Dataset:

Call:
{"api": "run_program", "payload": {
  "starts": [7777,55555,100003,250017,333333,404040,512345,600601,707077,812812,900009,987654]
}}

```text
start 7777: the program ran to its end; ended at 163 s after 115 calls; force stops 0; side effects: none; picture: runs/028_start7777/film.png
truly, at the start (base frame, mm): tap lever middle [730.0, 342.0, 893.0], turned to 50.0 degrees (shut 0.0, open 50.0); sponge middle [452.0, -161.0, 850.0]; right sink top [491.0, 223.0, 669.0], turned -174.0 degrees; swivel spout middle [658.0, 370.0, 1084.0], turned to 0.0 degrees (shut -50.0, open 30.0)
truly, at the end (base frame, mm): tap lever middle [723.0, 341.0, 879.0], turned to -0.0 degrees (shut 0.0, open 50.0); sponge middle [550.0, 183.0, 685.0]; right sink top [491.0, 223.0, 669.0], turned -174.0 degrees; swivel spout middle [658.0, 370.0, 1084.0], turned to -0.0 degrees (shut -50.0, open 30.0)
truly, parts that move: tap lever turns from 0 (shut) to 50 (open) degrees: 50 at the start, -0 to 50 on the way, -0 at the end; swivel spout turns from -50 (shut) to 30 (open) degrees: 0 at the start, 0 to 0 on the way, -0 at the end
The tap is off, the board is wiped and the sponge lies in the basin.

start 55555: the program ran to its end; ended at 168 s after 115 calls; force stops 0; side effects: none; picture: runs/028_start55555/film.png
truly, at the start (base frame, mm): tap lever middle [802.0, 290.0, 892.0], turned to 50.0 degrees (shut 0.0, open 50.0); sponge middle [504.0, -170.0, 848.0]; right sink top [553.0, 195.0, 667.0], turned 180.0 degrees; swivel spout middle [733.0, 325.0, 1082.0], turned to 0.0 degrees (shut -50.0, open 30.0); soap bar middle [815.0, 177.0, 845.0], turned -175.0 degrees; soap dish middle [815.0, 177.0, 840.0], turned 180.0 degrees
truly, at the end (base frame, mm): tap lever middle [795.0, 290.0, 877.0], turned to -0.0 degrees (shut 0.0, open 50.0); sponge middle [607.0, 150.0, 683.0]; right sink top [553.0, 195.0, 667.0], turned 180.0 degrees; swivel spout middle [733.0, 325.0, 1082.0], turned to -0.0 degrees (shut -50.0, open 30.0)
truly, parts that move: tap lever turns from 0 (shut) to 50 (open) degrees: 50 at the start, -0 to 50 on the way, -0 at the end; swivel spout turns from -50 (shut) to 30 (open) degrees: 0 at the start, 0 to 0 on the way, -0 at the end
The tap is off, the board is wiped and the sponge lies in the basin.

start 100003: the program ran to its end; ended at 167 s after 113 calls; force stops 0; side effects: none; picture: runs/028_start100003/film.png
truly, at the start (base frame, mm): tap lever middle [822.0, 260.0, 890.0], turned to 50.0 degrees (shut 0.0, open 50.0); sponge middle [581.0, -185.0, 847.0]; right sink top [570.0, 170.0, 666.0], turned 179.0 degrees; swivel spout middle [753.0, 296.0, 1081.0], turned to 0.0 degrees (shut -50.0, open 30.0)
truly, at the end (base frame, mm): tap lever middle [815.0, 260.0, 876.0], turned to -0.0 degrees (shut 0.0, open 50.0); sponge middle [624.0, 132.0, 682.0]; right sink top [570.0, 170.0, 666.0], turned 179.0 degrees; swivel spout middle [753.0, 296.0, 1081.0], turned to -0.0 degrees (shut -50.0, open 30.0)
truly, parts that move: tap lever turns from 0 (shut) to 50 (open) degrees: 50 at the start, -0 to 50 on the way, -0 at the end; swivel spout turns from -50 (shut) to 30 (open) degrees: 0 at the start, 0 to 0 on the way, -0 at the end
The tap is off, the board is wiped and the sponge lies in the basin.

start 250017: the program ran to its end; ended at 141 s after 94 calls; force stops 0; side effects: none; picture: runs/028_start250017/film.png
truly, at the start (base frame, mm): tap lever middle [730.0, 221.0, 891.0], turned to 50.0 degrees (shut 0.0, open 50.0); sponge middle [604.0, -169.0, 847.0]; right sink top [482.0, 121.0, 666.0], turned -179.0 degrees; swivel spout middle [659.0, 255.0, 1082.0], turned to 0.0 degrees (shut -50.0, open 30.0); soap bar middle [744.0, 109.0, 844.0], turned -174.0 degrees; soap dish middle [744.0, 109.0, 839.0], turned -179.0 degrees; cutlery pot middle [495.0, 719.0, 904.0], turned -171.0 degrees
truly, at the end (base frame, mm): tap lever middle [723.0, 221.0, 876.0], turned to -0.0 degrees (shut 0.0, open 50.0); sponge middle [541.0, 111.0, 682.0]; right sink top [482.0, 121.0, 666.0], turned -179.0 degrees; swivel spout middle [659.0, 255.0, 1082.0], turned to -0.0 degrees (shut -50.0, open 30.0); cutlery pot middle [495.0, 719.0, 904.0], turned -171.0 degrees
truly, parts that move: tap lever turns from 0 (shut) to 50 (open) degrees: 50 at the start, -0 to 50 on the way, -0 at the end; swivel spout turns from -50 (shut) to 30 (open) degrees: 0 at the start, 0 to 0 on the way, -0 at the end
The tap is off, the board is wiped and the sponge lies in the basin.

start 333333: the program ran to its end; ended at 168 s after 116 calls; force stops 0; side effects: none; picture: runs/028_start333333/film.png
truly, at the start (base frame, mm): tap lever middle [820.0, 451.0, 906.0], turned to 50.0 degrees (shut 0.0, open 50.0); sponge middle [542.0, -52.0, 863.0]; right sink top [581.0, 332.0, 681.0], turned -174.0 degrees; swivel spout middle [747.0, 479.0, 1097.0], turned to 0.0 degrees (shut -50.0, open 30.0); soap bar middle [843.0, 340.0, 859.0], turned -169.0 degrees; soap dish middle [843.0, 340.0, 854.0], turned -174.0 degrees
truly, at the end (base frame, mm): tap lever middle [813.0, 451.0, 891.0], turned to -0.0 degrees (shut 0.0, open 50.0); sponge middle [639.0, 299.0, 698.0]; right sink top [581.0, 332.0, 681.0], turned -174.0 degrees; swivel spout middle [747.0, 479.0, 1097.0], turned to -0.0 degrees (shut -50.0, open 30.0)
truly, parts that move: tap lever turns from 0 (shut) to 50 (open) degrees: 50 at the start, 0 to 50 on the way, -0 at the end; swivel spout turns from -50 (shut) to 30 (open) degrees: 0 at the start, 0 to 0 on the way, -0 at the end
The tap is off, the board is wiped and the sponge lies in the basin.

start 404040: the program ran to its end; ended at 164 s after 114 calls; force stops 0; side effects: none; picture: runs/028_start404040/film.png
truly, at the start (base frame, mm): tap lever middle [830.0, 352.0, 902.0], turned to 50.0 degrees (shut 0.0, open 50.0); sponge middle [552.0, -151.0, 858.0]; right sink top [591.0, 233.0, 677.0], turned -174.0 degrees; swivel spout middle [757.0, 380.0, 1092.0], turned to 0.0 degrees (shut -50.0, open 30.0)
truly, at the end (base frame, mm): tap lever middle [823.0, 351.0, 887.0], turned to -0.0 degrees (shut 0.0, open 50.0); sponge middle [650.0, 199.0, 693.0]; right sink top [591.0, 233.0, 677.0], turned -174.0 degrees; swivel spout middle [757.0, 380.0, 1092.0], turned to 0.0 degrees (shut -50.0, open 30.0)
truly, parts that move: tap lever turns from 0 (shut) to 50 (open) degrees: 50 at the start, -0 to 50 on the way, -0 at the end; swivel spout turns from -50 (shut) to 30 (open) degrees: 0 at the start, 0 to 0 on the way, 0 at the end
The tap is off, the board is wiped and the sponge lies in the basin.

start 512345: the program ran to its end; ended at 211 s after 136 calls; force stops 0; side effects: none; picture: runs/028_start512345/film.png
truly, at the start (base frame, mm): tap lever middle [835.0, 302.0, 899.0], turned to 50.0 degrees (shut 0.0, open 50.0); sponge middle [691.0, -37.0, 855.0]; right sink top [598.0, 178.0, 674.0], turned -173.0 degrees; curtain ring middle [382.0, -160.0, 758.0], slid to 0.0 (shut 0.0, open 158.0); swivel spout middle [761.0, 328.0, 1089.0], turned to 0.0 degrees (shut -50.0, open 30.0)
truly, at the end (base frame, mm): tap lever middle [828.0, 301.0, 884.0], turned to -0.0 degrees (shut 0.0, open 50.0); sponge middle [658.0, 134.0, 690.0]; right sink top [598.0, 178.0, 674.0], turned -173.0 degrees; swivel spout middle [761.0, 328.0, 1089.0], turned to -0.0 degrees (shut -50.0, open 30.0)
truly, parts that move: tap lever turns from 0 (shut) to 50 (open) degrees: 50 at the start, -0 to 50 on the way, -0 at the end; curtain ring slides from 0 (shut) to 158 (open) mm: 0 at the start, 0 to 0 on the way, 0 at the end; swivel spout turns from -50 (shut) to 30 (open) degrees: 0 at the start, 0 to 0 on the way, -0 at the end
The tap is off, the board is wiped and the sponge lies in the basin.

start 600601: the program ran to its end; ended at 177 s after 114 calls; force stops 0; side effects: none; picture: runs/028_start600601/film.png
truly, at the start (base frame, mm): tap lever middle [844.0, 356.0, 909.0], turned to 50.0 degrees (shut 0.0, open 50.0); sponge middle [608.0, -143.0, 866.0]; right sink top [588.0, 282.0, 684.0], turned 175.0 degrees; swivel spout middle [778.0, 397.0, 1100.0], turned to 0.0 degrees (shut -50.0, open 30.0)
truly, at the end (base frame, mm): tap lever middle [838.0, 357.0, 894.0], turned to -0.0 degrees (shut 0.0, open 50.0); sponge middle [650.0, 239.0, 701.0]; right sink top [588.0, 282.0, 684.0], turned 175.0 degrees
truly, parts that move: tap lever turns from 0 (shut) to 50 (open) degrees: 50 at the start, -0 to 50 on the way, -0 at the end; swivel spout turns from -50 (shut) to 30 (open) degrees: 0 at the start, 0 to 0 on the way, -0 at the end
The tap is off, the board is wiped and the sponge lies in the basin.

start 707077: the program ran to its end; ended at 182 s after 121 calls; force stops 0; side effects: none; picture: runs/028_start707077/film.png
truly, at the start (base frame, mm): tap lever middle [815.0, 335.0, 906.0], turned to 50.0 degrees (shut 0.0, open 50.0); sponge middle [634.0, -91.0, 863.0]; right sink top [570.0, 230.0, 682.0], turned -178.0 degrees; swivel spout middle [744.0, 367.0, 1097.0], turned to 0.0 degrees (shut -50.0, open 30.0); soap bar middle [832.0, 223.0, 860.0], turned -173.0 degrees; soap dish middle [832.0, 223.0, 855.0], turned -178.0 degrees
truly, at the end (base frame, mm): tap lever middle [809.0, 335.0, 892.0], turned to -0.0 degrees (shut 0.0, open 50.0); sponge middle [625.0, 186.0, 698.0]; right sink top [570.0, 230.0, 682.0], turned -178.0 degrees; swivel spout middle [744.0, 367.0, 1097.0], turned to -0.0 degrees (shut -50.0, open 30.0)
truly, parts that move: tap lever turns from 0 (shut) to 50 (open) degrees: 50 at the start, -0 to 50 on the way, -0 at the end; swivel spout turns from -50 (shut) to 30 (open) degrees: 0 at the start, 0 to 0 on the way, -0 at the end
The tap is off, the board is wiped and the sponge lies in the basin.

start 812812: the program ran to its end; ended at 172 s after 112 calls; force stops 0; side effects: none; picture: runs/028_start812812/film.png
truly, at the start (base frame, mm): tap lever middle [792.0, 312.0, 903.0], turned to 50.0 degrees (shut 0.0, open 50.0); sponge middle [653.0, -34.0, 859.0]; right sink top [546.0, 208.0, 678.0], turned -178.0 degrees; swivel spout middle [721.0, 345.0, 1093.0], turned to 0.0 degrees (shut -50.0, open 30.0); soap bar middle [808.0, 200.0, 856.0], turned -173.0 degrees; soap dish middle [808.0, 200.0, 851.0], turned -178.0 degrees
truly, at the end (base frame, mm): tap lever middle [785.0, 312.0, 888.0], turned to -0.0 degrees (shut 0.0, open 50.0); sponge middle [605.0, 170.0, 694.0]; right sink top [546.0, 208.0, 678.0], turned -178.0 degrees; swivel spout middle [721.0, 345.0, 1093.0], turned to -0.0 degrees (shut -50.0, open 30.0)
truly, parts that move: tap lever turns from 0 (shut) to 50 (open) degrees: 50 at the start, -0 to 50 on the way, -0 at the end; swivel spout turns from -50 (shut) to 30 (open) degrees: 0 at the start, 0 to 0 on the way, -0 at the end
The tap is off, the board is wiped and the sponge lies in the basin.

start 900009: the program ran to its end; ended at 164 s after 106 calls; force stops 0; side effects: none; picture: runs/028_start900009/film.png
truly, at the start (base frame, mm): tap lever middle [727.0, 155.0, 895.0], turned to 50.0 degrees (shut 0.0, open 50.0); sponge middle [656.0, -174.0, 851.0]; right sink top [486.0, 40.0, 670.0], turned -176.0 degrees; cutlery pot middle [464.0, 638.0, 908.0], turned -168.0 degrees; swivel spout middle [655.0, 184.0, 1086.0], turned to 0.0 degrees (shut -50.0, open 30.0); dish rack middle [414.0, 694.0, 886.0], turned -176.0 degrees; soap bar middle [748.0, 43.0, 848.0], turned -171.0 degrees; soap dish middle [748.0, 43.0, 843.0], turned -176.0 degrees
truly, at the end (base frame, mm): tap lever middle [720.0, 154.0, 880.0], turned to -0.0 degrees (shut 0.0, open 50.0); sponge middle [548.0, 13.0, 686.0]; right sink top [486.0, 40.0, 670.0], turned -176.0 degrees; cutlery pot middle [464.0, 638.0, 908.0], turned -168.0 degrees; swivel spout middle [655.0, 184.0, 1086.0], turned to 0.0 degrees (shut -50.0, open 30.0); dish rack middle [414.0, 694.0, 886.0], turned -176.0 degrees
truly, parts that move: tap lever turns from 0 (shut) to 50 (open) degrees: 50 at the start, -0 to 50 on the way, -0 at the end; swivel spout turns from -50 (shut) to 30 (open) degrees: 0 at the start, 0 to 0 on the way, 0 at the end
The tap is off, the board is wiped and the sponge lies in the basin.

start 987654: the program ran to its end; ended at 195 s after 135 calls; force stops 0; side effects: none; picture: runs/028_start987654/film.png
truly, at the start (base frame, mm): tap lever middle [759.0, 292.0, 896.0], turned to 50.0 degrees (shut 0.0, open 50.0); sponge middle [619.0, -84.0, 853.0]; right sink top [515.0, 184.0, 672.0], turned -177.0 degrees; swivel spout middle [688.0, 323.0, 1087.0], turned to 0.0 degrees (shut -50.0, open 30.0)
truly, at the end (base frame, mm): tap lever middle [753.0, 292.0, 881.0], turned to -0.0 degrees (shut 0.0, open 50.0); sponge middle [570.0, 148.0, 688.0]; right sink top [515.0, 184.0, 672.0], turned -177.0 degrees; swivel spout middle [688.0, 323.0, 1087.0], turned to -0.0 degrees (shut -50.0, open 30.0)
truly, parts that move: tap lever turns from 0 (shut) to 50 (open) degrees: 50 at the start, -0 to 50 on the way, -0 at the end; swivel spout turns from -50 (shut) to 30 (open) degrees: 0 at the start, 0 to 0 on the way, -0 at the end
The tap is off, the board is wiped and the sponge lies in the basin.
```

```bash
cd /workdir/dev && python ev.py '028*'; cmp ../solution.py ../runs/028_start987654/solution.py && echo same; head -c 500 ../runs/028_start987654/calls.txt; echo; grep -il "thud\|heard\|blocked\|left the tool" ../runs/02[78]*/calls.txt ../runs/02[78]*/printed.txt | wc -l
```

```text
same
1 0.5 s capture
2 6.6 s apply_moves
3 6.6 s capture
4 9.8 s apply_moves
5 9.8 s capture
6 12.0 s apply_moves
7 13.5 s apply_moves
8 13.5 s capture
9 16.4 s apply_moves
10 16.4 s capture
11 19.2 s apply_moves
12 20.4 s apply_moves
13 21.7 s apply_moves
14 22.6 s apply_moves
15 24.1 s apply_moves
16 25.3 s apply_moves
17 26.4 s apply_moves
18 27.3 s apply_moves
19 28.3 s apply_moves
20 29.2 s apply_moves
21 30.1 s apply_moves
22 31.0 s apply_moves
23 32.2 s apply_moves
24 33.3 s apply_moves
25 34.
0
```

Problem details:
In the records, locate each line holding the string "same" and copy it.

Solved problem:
cd /workdir/dev && python ev.py '028*'; cmp ../solution.py ../runs/028_start987654/solution.py && echo same; head -c 500 ../runs/028_start987654/calls.txt; echo; grep -il "thud\|heard\|blocked\|left the tool" ../runs/02[78]*/calls.txt ../runs/02[78]*/printed.txt | wc -l
same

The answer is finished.